How to Prevent Running Injuries

After my injuries last summer, I dove into the research to see why my body broke down. I put out a post titled, How to Prevent Running Injuries and What I Did Wrong. The topics covered then are the key reasons I’ve stayed healthy now. But I want to provide an update on a few key items.


VDOT Running Program

Previously, I mentioned the idea of only increasing weekly mileage by 10-15% from week-to-week. Over the past four months of my current VDOT training, I’ve taken an even more conservative approach: maintaining the same weekly mileage. 25 miles per week for four straight months. Since most running injuries are overuse injuries [1], and you can’t improve at running while injured, I’ve enjoyed this conservative approach. I’m not planning to run in an Olympic race in a couple of weeks. We’ll save that for Paris 2024. Right now, I’m playing the long game. How good can I get in a couple of years? I’m not rushing the progression for a few seconds gained here or there.

But that doesn’t mean my training isn’t progressing. Each month, my weekly run structure changes. The demand increases. My faster threshold and intervals paces last a little longer. The rest times are a little shorter. It’s these slight changes each month that continue my progress while maintaining a minimal risk of injury.


Running Surfaces

What has changed drastically are the surfaces I run on. Last year, all my runs were completed on concrete and asphalt. Two of the hardest running surfaces. Concrete being nearly ten times harder than asphalt. This wasn’t easy on the body. This year I knew I needed to add more forgiving options.

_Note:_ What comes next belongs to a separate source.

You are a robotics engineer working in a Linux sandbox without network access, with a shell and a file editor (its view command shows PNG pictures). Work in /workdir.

I found an article from Runner’s World called, what is the best surface to run on to avoid getting injured? This was key for me. Grass, dirt, and stony trails topped the list of best running surfaces. I had to add these into my routine. Now most weekends I’ll travel to a local trail to log my easy miles on these soft surfaces. While I’d love to do 80% of my miles on this stuff, living in the city is a bit challenging. I still use asphalt for my speed work, but I avoid concrete whenever possible. This typically means choosing the road or bordering grass when available. Or using my parent’s treadmill or local track to mix things up. Studies recommend the majority of training sessions be performed on a soft surface so I’m doing what I can to achieve that [2]. So far so good.


My Running Shoes

I also mentioned previously that shoes matter little in preventing injury. There’s no evidence of shoe age, brand, cost, support structure, heel drop, or anything shoe related that significantly prevents injury. But there are some guidelines I’ve followed. I now have two pairs of shoes that I rotate between each run. Hoka Clifton 7’s and New Balance 1080v10’s are my regulars. I like both. Alternating between these shoes helps prevent mechanical overload or over-use injuries. I am planning to get new shoes soon that better suit my training needs so stay tuned for that! Although they may not prevent injury, they may improve performance and comfort. [3]


Stretching Routine

Although there’s not much scientific backing on stretching for injury prevention, I’ve now added it to my routine. I finish every run with fifteen minutes of lower body stretching. Two sets of thirty second holds per muscle group. If improving muscle flexibility, joint range of motion, and re-establishing proper length-tension relationships doesn’t prevent injury, it at least improves quality of life. I think it’s well worth it.


Lifting for Injuries

Lastly, I’ve not only been consistent with strength training, but I’ve really focused on previously injured tissues. For months I’ve been progressively overloading my hamstrings and groin muscles. They’re now stronger than ever. And although this doesn’t eliminate the risk of reinjury, it certainly reduces it.


Final Thoughts

Preventing all injuries is impossible. Eventually, I’ll restrain my hamstring or twist an ankle. Probably the day after I post this. But I’ve implemented certain protocols that’ve diminished the risk. I’m on a slow, progressive training program that helps prevent overload injuries. I’m running on more forgiving surfaces like dirt trails. I’m alternating running shoes, stretching regularly, and strengthening previously injured muscles. And this has allowed me to run 1,000 miles injury-free. These are my latest habits for health excellence.